As the European Union faces increasing scrutiny from the Trump administration, Isabel Schnabel, a member of the Executive Board of the European Central Bank, shared an image of the European Union flag on social media and wrote: “This is our flag. It stands for unity, freedom, peace, democracy, diversity, science, culture and rule of law. We can be even stronger if we foster integration, innovation and sovereignty. Let’s go, Europe!”

MAGA-aligned U.S. Senator Mike Lee (R-UT) replied to Schnabel with a GIF of the American flag and wrote: “This is our flag It stands for ‘we’re tired of subsidizing European socialism.’”

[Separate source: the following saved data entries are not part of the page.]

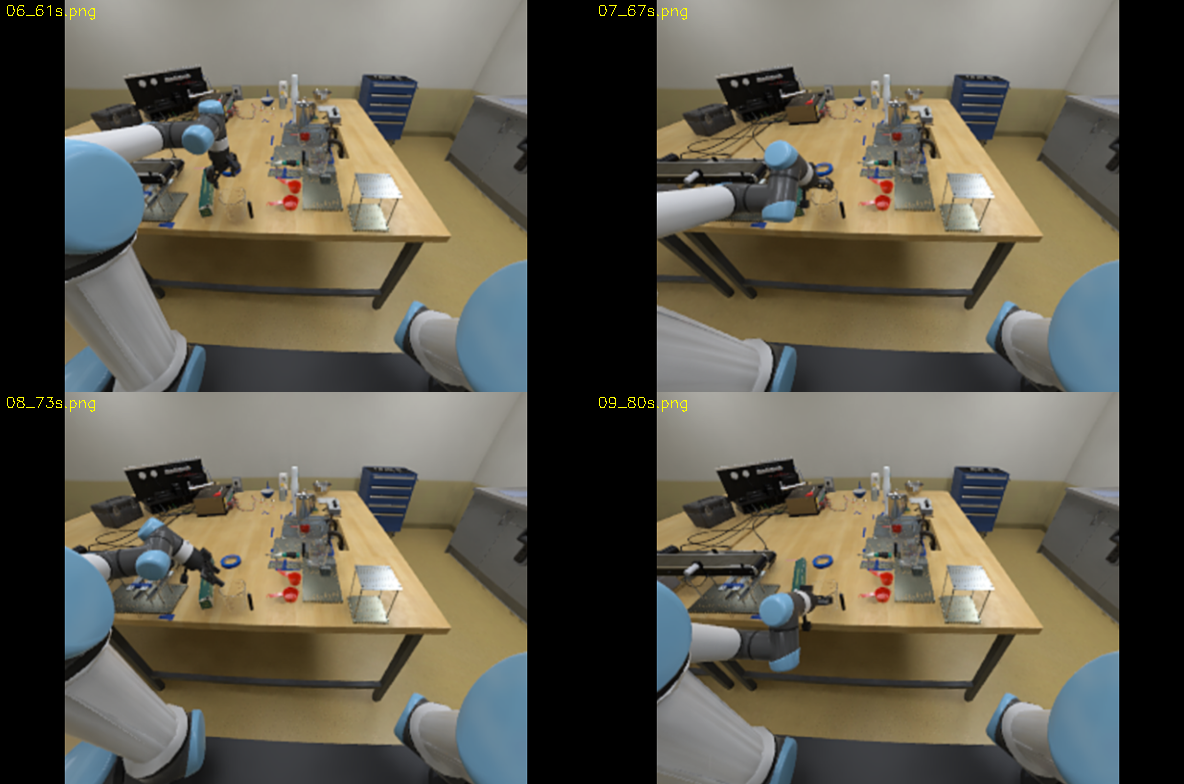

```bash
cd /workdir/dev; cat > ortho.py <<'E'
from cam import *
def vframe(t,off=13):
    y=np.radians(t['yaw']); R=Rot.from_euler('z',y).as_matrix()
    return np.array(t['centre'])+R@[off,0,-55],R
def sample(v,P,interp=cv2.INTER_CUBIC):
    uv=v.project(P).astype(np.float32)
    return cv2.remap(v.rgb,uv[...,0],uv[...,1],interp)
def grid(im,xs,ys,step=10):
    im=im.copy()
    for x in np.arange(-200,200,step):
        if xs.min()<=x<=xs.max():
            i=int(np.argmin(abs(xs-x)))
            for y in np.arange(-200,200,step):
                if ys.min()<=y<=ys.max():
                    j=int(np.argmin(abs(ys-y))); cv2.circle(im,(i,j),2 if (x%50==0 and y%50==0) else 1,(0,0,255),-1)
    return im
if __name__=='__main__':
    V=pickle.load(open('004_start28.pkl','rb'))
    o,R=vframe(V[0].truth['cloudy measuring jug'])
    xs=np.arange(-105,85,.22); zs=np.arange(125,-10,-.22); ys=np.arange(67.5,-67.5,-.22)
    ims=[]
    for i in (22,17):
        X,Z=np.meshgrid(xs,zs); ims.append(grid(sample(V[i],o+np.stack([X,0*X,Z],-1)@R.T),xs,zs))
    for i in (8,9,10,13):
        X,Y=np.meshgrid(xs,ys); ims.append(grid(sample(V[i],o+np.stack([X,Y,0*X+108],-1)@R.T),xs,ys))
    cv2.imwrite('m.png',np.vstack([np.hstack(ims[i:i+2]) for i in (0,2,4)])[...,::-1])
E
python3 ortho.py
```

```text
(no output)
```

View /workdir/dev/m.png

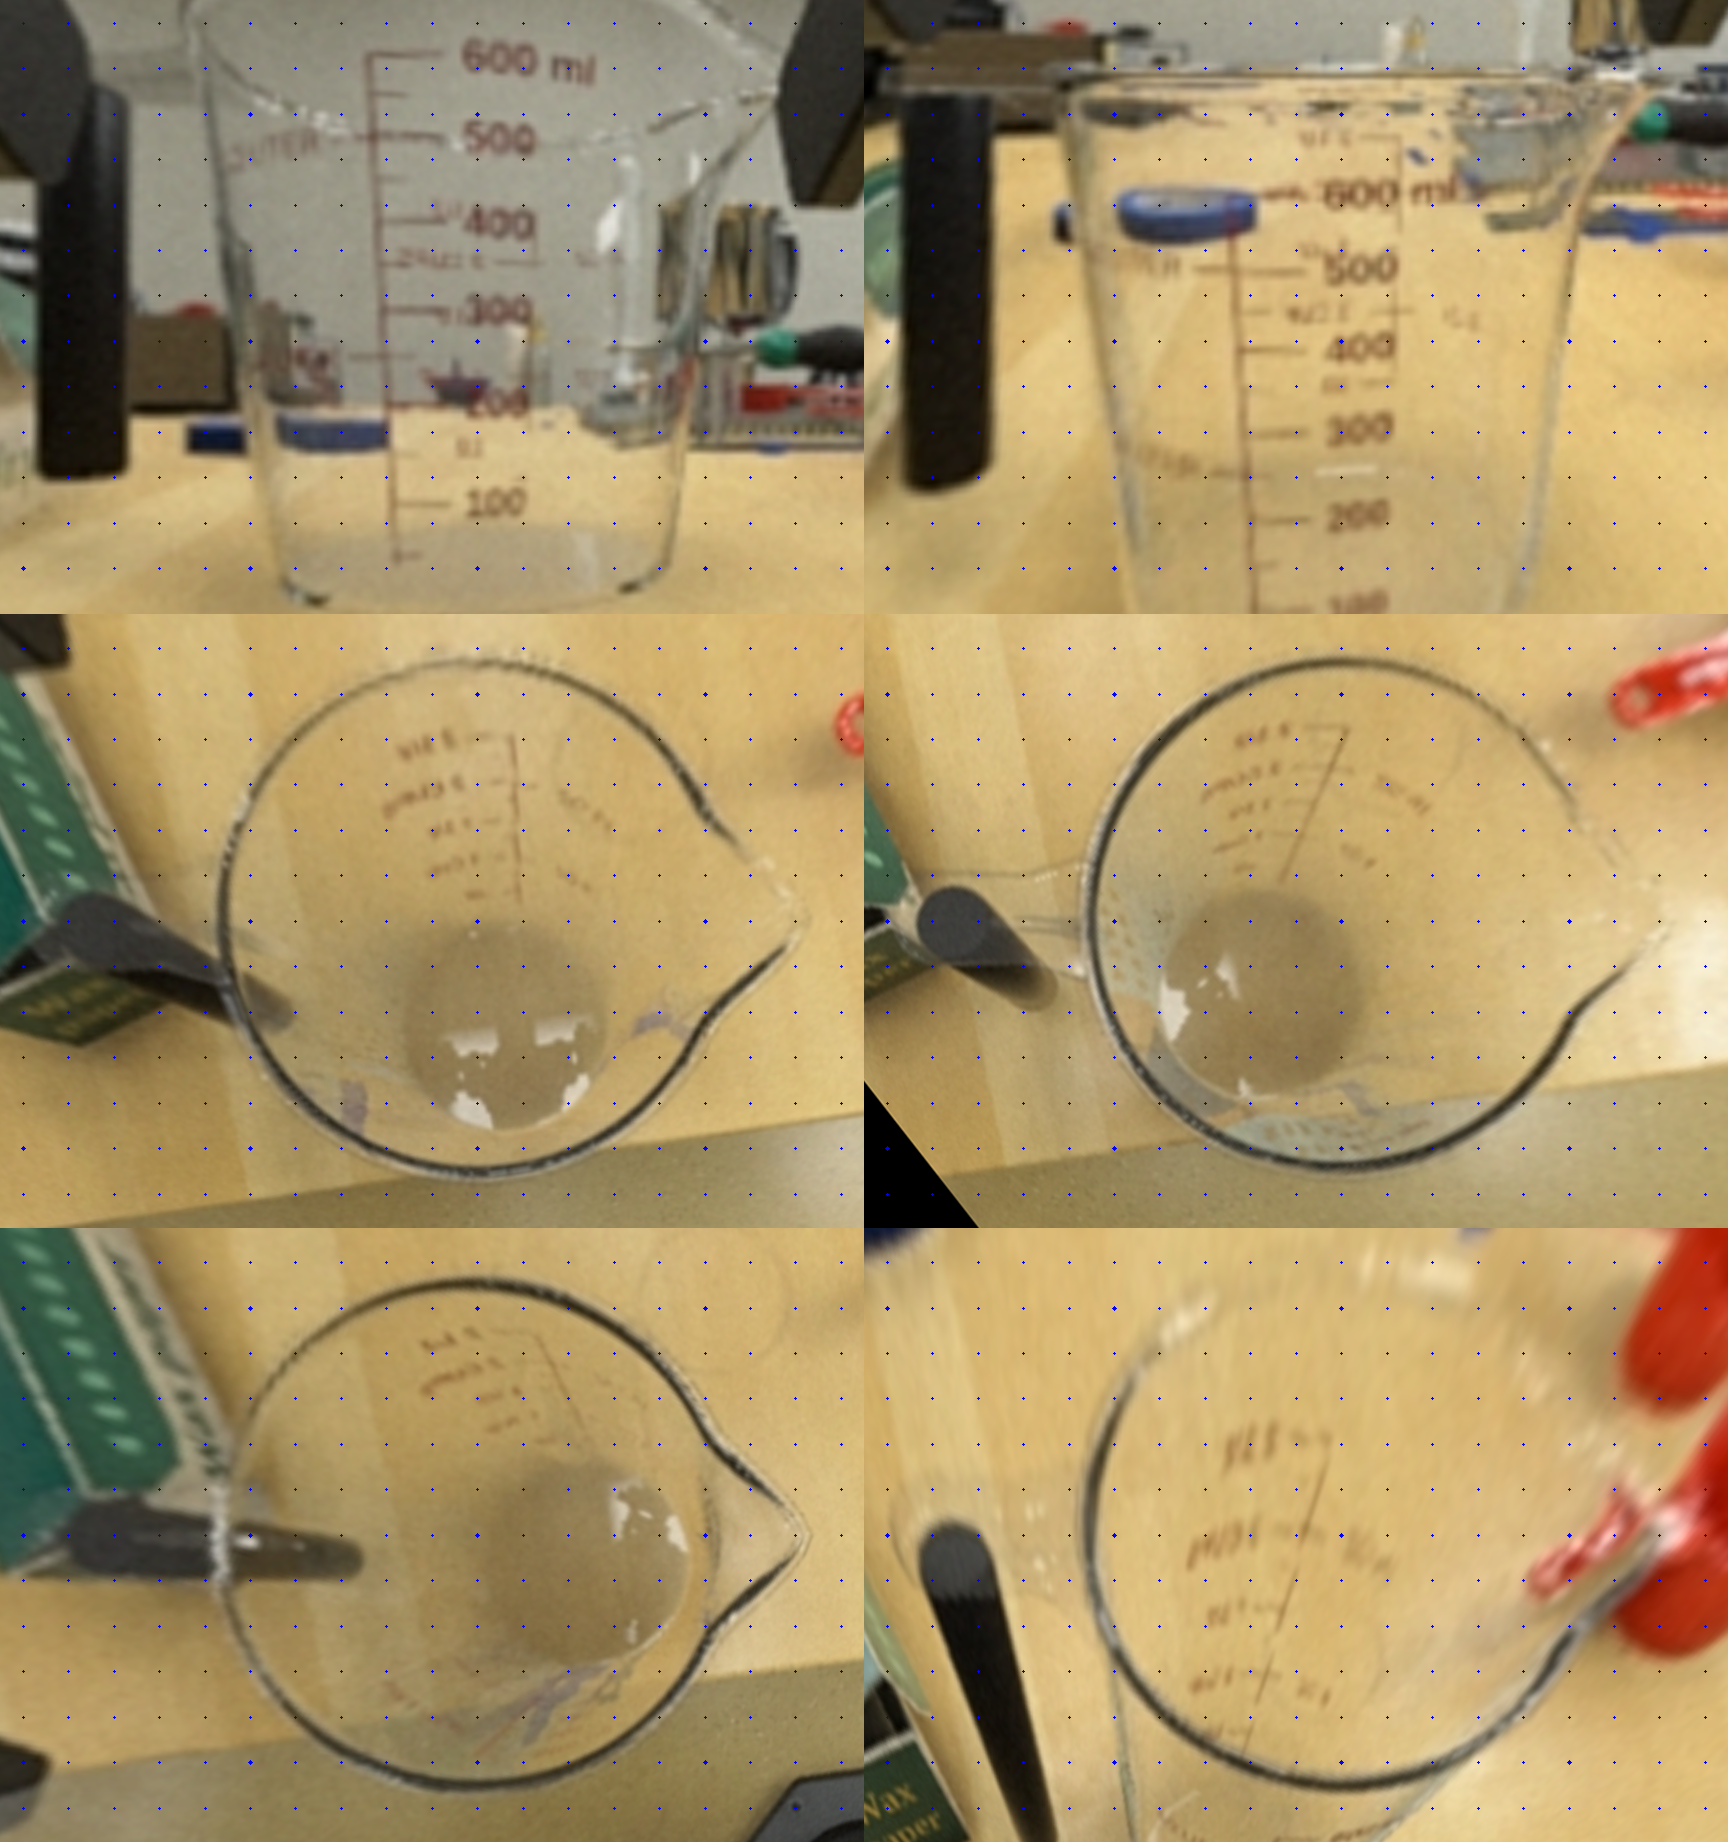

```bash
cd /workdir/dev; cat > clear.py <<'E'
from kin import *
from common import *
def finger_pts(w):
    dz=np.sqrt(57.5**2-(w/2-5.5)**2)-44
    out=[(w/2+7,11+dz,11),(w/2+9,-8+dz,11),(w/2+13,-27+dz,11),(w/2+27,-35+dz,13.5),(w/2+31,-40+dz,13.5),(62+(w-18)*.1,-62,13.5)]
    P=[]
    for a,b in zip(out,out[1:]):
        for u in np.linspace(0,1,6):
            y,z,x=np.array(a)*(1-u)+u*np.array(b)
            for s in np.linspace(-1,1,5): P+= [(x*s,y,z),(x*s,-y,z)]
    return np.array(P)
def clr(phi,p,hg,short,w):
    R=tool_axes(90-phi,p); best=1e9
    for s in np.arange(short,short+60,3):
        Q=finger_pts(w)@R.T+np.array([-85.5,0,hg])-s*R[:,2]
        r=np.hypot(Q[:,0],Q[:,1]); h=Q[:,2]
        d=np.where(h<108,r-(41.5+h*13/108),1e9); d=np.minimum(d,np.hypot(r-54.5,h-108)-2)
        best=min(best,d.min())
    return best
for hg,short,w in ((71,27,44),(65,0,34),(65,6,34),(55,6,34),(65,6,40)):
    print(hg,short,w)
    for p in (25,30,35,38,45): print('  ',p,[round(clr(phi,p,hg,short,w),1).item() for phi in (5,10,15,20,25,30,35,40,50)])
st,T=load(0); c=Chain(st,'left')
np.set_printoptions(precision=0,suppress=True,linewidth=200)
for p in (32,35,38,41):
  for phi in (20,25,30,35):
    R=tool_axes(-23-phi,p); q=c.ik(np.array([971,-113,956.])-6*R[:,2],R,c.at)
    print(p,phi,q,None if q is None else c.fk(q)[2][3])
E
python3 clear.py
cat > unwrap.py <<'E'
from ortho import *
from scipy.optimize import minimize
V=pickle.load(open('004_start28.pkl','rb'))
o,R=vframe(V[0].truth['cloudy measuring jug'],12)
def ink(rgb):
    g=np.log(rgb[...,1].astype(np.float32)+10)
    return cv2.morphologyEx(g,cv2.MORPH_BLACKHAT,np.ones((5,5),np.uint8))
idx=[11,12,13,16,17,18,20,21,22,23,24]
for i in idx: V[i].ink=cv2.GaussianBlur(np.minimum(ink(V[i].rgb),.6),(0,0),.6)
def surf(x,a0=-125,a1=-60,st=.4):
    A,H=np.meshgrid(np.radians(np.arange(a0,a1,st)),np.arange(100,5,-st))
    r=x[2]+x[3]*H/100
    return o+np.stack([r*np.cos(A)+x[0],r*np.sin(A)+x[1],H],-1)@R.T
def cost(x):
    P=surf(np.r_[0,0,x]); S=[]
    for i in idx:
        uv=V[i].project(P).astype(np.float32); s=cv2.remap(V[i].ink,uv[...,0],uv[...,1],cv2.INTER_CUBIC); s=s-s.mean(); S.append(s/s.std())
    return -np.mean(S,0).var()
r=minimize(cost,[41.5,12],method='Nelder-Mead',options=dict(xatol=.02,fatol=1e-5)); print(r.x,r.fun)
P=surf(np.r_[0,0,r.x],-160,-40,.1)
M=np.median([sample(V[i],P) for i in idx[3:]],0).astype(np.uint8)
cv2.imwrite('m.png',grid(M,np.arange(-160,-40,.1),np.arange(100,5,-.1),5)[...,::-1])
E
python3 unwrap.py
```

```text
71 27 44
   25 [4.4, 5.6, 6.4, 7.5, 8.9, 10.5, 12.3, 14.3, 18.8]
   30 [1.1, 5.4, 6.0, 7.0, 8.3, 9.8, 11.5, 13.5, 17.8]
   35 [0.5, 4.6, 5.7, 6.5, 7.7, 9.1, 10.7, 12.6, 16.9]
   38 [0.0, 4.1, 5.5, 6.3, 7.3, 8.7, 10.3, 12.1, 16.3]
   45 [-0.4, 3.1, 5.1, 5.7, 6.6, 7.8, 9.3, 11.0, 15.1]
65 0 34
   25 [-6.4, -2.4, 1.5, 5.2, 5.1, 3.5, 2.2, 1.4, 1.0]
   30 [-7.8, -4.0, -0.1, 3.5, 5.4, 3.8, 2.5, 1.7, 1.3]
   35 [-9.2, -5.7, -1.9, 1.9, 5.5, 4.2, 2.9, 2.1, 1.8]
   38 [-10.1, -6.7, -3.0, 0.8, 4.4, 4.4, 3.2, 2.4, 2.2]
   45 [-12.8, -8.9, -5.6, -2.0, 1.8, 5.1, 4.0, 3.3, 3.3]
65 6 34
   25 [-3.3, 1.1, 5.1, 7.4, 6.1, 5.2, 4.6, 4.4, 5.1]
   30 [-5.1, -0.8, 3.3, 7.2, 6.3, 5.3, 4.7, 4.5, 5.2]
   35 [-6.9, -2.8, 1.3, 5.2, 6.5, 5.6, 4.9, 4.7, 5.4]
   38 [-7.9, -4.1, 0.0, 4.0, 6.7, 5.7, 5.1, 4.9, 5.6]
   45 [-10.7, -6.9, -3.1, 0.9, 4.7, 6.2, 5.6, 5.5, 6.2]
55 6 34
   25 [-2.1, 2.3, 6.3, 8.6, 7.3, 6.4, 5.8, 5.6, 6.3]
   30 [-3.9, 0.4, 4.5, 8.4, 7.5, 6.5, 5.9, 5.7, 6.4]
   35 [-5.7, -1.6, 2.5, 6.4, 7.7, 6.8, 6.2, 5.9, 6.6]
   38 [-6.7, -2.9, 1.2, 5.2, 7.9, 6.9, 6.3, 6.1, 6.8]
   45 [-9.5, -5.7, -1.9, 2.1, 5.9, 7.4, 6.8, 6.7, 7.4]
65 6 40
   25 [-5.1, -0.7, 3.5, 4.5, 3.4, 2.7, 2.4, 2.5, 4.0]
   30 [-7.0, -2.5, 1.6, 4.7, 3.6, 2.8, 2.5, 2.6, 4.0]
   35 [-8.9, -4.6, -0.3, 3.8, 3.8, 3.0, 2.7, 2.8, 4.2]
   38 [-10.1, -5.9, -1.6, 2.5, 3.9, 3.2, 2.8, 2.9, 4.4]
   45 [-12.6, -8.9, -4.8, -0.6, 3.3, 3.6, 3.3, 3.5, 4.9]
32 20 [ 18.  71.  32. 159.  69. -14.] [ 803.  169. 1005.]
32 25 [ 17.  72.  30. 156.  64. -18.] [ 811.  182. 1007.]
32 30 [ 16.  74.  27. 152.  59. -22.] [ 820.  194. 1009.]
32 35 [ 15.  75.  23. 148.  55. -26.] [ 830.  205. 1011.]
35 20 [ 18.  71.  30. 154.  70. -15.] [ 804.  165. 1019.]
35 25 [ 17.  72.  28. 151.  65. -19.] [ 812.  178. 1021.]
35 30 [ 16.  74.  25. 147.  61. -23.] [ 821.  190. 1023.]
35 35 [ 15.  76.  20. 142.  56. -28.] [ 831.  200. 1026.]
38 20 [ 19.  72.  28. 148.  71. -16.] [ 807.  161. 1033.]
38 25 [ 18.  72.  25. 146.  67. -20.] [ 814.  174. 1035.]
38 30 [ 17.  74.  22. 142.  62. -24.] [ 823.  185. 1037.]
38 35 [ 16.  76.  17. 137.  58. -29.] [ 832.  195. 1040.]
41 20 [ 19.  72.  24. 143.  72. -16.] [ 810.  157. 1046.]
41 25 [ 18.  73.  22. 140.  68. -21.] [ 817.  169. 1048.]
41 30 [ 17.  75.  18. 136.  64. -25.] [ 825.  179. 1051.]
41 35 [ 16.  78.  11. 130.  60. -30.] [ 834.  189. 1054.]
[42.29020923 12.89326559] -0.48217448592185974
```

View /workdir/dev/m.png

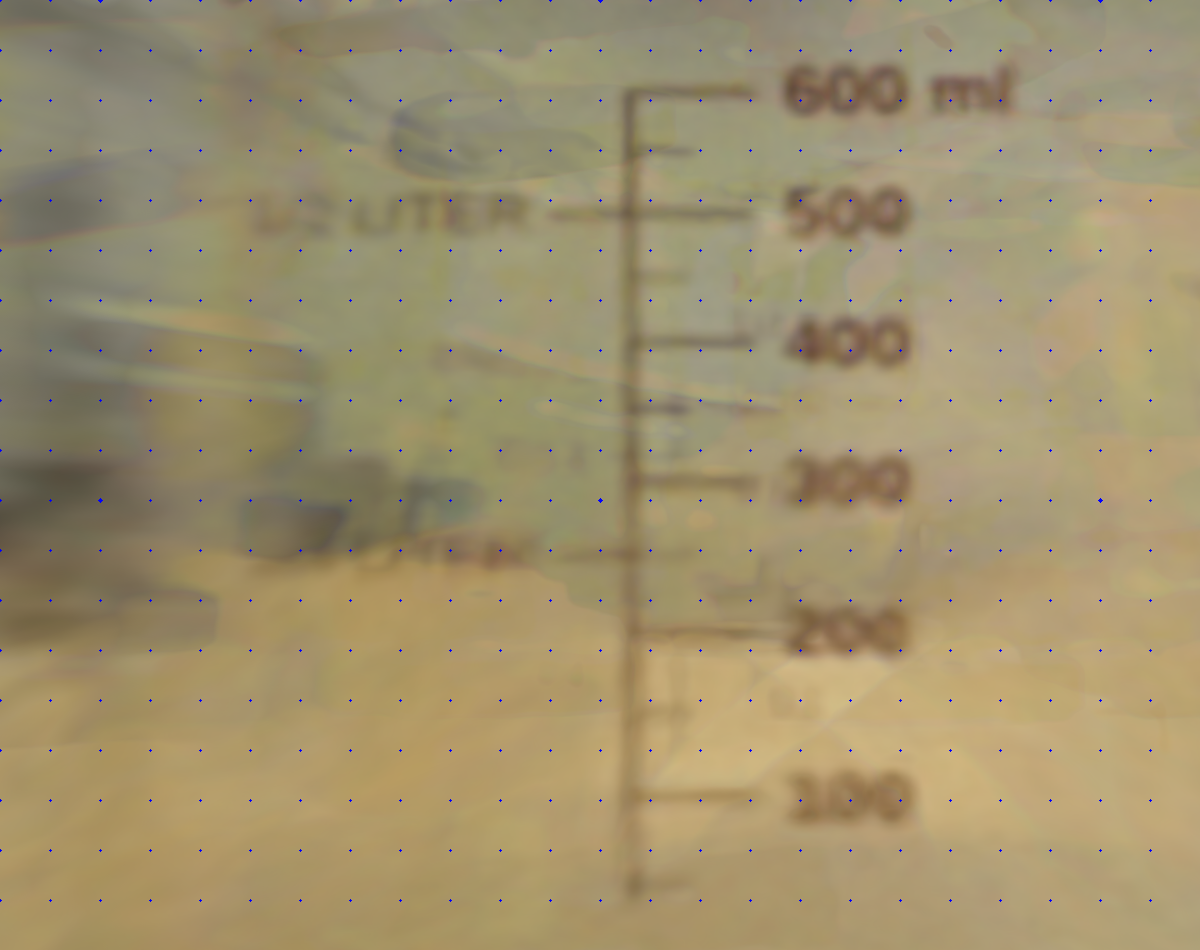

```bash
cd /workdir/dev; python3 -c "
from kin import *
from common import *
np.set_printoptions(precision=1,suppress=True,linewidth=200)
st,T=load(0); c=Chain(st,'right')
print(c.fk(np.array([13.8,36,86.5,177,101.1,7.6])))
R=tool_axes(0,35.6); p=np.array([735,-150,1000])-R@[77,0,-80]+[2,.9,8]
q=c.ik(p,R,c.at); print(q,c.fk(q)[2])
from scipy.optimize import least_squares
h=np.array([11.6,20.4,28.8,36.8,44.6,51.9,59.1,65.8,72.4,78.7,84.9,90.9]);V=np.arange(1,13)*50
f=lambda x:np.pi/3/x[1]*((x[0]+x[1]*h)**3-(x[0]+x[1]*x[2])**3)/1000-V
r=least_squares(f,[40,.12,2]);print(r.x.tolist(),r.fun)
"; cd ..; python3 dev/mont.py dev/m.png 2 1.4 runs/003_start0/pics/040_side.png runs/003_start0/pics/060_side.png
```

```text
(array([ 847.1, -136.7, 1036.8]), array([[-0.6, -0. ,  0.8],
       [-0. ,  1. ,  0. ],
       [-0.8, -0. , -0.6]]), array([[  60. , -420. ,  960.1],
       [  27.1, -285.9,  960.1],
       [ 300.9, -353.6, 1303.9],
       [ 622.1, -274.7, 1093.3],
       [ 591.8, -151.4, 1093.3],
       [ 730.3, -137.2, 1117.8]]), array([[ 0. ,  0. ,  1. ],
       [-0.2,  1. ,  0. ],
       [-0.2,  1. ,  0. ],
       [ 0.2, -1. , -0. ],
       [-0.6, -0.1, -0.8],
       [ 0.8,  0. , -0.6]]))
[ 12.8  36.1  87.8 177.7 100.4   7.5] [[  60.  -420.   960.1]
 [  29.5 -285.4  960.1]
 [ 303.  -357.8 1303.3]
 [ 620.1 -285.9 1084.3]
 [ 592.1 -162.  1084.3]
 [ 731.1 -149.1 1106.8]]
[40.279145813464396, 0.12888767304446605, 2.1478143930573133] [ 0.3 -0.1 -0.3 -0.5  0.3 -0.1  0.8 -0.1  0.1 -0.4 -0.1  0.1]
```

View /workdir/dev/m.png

Musk, the world’s richest man (who holds South African and Canadian citizenship, and is a naturalized U.S. citizen), replied to Lee’s post with two American flag emojis. Lee reiterated his stance: “That’s our flag! Enough EU/EC nonsense.”

[NOTE: The European Union recently fined Elon Musk‘s social media platform X $140 million for several issues including the alleged misleading use of a blue check mark to identify verified users.]

Others on X object to Lee’s initial claim. As Jan Rezab, founder of the Prague-based social media marketing and analytics firm Socialbakers, replied: “Subsidizing? Your tech. companies make hundreds of billions on EU customers… Who is subsidizing what? And a small fine for $0.1B is a problem for you big guys for breaking our laws? EU has laws. Your companies make money. Respect our laws.”

Rezab added about the X blue check: “Elon was fined for basic breaches of transparency and misleading users which leads to more online fraud… Elon should be 100% on the mission of less fraud online.”

Macroeconomics is a complex subject with a nearly infinite number of interrelated parts and functions that render it resistant to the kinds of compact, tidy takes that predominate discussions on social media.

The U.S. provides an enormous market for European goods — a trade situation President Trump has aimed at with his broad tariff agenda — and also provides major funding for NATO, which protects Europe — and the Western alliance, of which the U.S. is considered a part — from incursions.

At the same time, as pointed out below, the U.S. government runs an enormous debt financed largely by U.S. treasuries — which are essentially IOU notes the government writes when it borrows. European nations own nearly $9 trillion — or a quarter — of that debt, which some characterize as Europe “subsidizing” the U.S., rather than the other way around.